I had the opportunity to attend the 2018 International Dyslexia Association’s Reading, Literacy and Learning Conference at Mashantucket, Connecticut from 24th to 27th October at Foxwoods Resort and Casino. While the conference saw delegates from many parts of the world, most of them were from various parts of the United States. Despite the different nationalities, the attendees were largely made up of researchers, clinicians, parents, teachers, psychologists, educational therapists, and people with dyslexia.
The conference had numerous session types: a) standard presentations for 60 minutes – These were detailed information presented by either one or presenters on the same topic; b) extended presentations for 120 minutes – detailed and complex information or numerous applications presented by one or two presenters; c) panel discussions for 120 minutes – interactive forum discussions with three to four expert panellists and a moderator; d) poster presentations for 120 minutes – free-standing poster display boards where speakers present their information with an opportunity for maximum interaction with the audience; and d) exhibition of various resources, services and products.
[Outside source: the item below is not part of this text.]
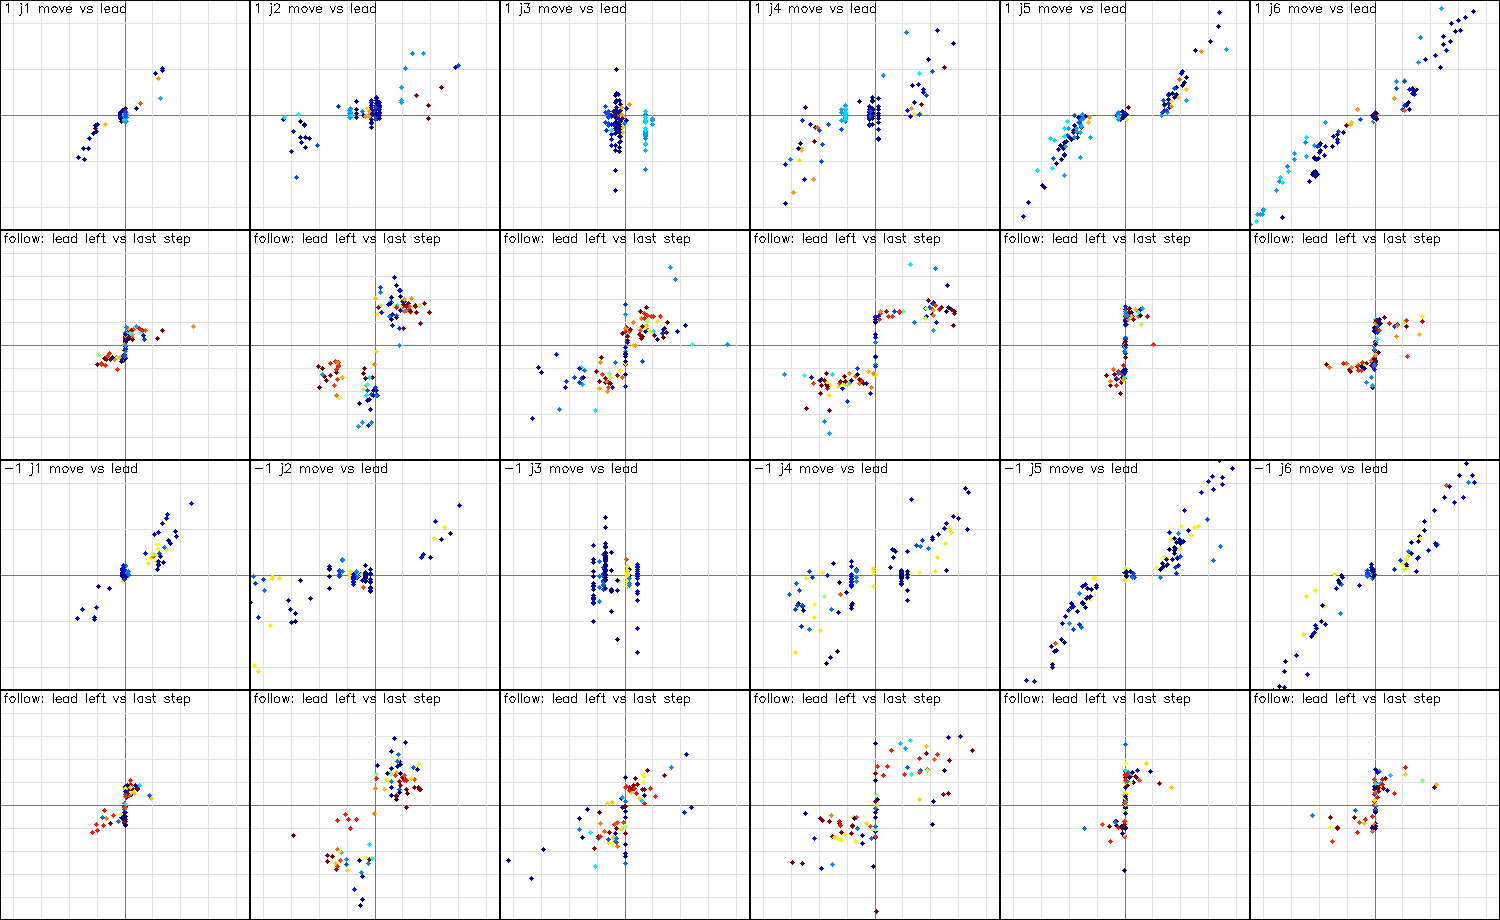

One of the sessions I attended was the Assistive Technology in Education: A New Day for Students with Dyslexia by Martin and Topple. In this session, several applications were demonstrated for learners with various levels of needs of support of technology. While I was already quite aware of most of the tools shown in this session, I gained multiple perspectives on and uses of these tools. The session also prompted me to look into how some of these tools could benefit the dyslexic learners at DAS’ Main Literacy Programme and if the Main Literacy Programme EdTech Team should subscribe to some of them.
Another session that supplemented the earlier session was Assistive Technology: What the Research Says about Which Technologies Support Learners With Dyslexia by Shepardson. This age of technological wonders is capable of enabling the dyslexic individual to completely overcome the difficulties and perform as well as, or better than the typical learner. This session highlighted functions that are deemed necessary across applications and devices. Listed below are some of the functions.
The first function is spell-checking, which takes away the stress and time spent on correcting spelling errors and focus on ideas. The extrapolated versions of this function are the ability to check grammar too.
The second was Speech to Text and Text to Speech functions – as these help dyslexic learners to get around large chunks of texts easily and also support dyslexics who are are more auditory in their learning.
Lastly, another function required for dyslexics would be the customization features which allow users to change font styles, sizes and colours; change the background to contrasting colours and add colour filters to the screen/application.
Shepardson concluded that in his review of various literature, these functions have been strongly recommended to be built into devices and applications as basic functions, just as how the screen enlarging function (by “pinching” the screen outwardly or inwardly) is universally known and used by everyone – dyslexic or not.
Multimedia in the Classroom: Considerations for Students with Reading Disabilities is another session I attended which was targeted at educators largely. The speaker Kim walked the audience through the impact of multimedia and its importance, especially when learners need to be deeply engaged with multisensory inputs. Though one tends to often relate multimedia to videos solely, multimedia include audio clips, video, images, animations, use of colours, interactive features and links. Multimedia can be used to enhance the accessibility of the overall learning materials and environment. Multimedia elements were found having the potential to reduce or even remove the usual challenges faced by dyslexics. For example, learning materials, containing text, can be supplemented with and/or represented in graphical and auditory forms
The IDA 2018 conference got me thinking beyond the basics – such as applications and tools to help the dyslexic learner. It has been a very beneficial conference and I hope to put some of the gained knowledge into action through the MLP EdTech initiatives.